Mesajı Okuyun
Old 07-02-2011, 20:07   #71
Av.Mehmet Saim Dikici

 
Varsayılan

Alıntı:

Somutlaştırarak fikir jimnastiği yaptığımızda... Meşhur yargıtay kararına konu olay açısından bir somutlaştırma yaparsak 4721 S.K. m.24'e göre, davacı eşin "rıza"sının varlığı halinde kişilik hakkı zedelenmemiştir. Peki 6098 S.K. m.58'e göre kişilik hakkı zedelenmiştir ve manevi tazminata hükmedilecektir diyebilir miyiz???

Önceki metinde kişilik hakkını zedeleyen eylem aynı zamanda "hukuka aykırı ise..." manevi tazminat talep edilebiliyordu. Şimdiki metinde "hukuka aykırılık" cümlesi çıkarıldığı için kanaatimce MK.24 hükmü karşısında bu hükümde bir eksiklik söz konusu olacaktır.

Çünkü MK.24. maddeye göre hukuka uygunluk nedeninin varlığı halinde, eylem, kişilik hakkını zedelemekten çıkmış olmuyor sadece eylemde bulunan sorumlu tutulamıyor. Yoksa bu halde de kişinin yine kişiliği zedelenmiştir. "Rıza" olduğu için kişilik hakkı zedelenmesine rağmen eylemi yapan sorumlu tutulamıyor... (Diye biliyorum)

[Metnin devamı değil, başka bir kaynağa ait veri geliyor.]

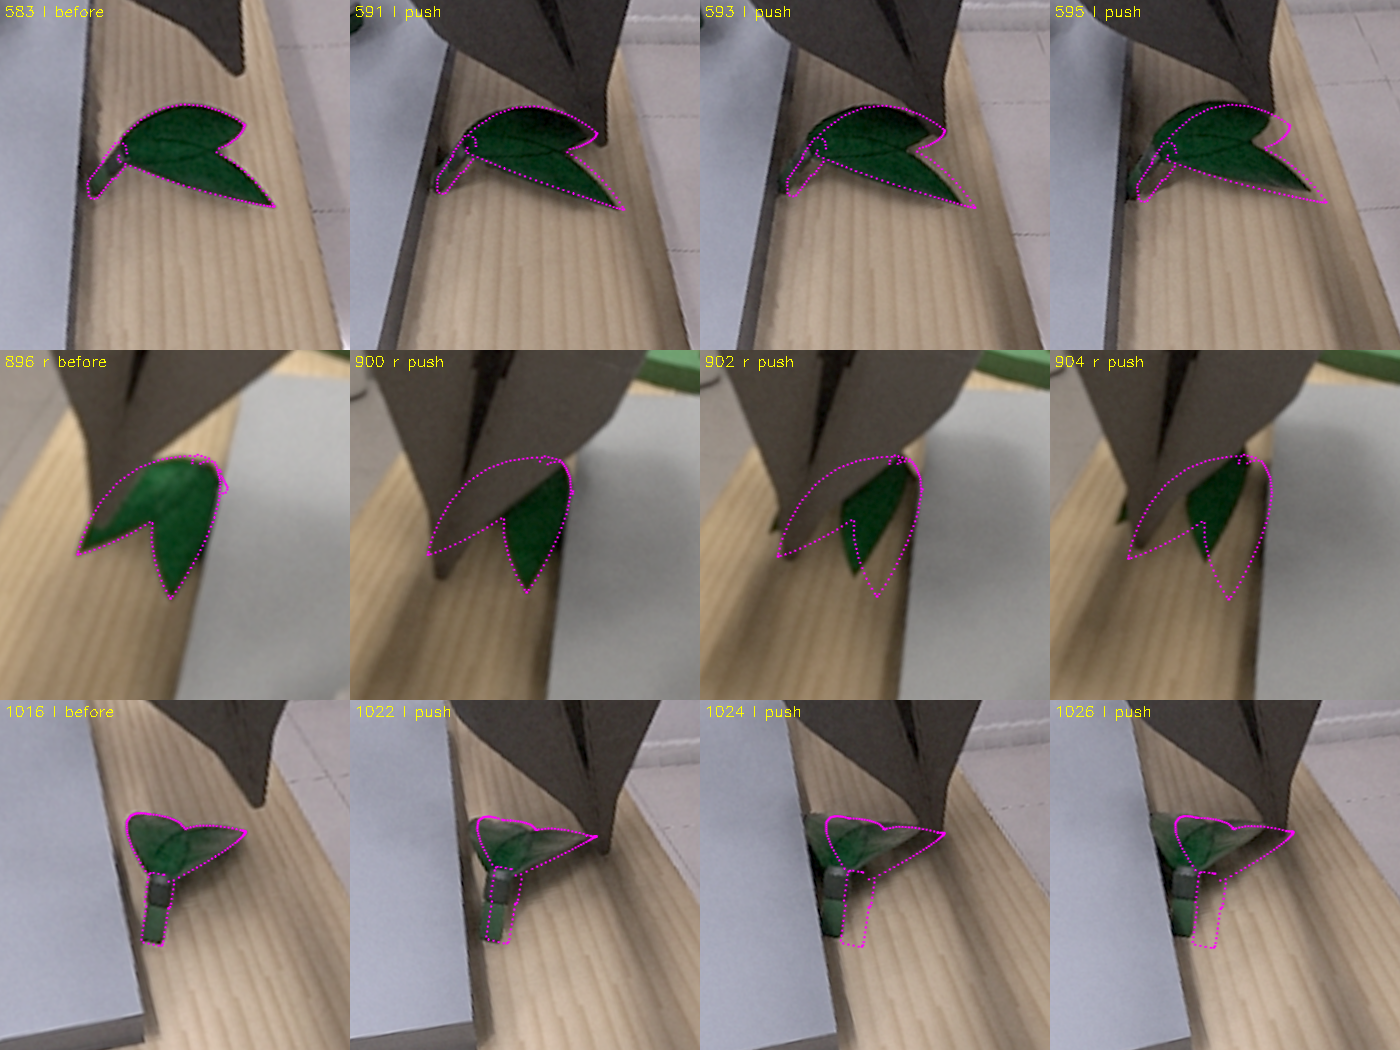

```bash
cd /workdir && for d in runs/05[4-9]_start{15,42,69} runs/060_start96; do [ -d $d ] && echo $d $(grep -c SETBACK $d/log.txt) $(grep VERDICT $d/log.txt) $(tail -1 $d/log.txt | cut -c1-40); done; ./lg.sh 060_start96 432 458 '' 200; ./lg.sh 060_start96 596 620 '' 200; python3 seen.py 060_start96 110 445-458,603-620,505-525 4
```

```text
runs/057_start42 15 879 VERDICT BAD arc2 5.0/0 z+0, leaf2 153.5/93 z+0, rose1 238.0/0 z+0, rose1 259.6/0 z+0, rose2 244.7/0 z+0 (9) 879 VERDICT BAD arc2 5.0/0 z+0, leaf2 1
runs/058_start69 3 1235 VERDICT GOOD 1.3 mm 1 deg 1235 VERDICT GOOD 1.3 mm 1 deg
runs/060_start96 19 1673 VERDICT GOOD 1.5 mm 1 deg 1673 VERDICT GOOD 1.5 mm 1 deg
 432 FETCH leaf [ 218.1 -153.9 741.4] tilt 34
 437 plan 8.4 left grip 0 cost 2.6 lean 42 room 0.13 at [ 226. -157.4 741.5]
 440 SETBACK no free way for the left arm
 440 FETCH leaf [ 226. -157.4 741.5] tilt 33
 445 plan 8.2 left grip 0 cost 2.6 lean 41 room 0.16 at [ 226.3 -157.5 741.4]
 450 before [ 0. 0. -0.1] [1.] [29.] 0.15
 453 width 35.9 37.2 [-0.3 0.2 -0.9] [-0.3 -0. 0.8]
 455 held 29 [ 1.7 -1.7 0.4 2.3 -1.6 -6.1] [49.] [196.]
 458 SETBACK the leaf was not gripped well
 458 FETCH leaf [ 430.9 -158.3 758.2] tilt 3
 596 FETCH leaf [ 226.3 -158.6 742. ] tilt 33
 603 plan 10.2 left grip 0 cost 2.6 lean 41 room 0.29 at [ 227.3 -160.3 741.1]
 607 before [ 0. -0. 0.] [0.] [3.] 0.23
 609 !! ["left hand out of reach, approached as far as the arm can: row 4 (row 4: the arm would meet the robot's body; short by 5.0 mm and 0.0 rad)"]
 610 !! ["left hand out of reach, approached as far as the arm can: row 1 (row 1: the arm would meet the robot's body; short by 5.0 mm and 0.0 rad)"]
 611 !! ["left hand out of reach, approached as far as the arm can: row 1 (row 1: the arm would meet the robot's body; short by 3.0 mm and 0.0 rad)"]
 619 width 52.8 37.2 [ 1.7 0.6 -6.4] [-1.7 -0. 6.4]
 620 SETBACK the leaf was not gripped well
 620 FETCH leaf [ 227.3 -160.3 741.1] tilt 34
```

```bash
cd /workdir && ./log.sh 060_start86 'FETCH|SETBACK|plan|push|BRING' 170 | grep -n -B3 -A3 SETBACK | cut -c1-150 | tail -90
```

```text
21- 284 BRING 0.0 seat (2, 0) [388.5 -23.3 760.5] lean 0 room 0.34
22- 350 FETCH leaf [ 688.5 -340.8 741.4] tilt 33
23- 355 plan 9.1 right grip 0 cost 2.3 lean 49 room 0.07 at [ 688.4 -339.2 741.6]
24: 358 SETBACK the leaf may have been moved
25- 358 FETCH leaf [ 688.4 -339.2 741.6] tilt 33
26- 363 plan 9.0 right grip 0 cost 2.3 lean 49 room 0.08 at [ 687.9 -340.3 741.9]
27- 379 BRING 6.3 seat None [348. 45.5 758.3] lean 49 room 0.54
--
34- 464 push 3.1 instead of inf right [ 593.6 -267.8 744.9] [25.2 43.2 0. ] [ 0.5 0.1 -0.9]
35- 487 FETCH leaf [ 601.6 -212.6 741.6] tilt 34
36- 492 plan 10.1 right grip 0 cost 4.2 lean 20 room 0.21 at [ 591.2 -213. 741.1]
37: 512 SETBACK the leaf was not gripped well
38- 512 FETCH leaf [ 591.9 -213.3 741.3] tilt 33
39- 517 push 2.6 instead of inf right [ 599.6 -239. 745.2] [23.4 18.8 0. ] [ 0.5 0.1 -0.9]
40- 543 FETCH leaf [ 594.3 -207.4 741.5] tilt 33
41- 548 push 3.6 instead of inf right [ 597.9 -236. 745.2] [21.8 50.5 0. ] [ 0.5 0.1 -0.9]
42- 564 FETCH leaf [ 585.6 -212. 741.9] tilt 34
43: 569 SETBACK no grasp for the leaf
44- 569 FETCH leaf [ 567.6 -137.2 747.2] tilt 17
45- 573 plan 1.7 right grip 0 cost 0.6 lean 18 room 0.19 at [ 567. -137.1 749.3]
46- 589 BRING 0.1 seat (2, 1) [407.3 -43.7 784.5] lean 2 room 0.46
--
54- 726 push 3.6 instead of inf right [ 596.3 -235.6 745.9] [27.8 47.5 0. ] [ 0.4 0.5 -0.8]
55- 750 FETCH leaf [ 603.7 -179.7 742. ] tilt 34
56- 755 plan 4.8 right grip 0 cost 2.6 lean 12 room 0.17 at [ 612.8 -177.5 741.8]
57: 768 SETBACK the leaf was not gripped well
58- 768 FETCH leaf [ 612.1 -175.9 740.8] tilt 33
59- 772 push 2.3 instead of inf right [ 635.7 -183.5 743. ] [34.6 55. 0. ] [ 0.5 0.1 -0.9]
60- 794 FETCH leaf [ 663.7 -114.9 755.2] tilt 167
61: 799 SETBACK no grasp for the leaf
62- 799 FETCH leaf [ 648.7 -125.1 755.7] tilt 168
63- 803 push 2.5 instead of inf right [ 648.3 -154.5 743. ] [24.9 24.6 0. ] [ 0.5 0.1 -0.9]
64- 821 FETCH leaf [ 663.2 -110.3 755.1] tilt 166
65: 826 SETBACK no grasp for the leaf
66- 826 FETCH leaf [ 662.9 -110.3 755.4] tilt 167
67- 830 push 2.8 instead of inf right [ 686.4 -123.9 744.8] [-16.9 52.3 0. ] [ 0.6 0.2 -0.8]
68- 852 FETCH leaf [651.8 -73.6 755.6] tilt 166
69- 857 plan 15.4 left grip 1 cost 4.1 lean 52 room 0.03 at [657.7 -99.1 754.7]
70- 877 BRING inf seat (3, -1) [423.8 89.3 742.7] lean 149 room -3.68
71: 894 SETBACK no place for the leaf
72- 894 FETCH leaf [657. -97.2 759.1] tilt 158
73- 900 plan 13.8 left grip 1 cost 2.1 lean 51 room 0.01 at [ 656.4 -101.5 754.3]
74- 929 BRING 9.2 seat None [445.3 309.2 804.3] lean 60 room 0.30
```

Bu itibarla bahsettiğiniz örnekte olduğu gibi Davacı eyleme rıza göstermesine rağmen yeni Borçlar Kanunu 58/2 hükmünün eylemin "hukuka aykırı" olmasını aramayan, sadece "kişiliğin zedelenmesini kafi gören" lafzı karşısında manevi tazminat talep etmesine engel kalmamaktadır. (Diye düşünüyorum)

Buna katılıyor muyum? Elbette ki hayır. Ama mevcut bu hükümden "Hukuka aykırı" cümlesi çıkarılmak suretiyle (bence) MK.24 hükmü ile uyumsuz bir hale sokulmuştur.

Alıntı:
Şayet evet 6098 S.K.'a göre manevi tazminata hükmedilmesi gerekir diyorsak hakkımızda dava ikame edilip redle sonuçlanarak kesinleşen kararlarda, basın haberlerinin içeriğinde yer alan durumlara ilişkin, tıbbi müdahalelerin birçoğunda... (örnekler çoğaltılabilir) da 6098 S.K. un uygulanması gerekecektir demeliyiz. Çünkü "hukuka uygunluk sebeplerini" yok saymak zorunda kalacağız(diye düşünüyorum )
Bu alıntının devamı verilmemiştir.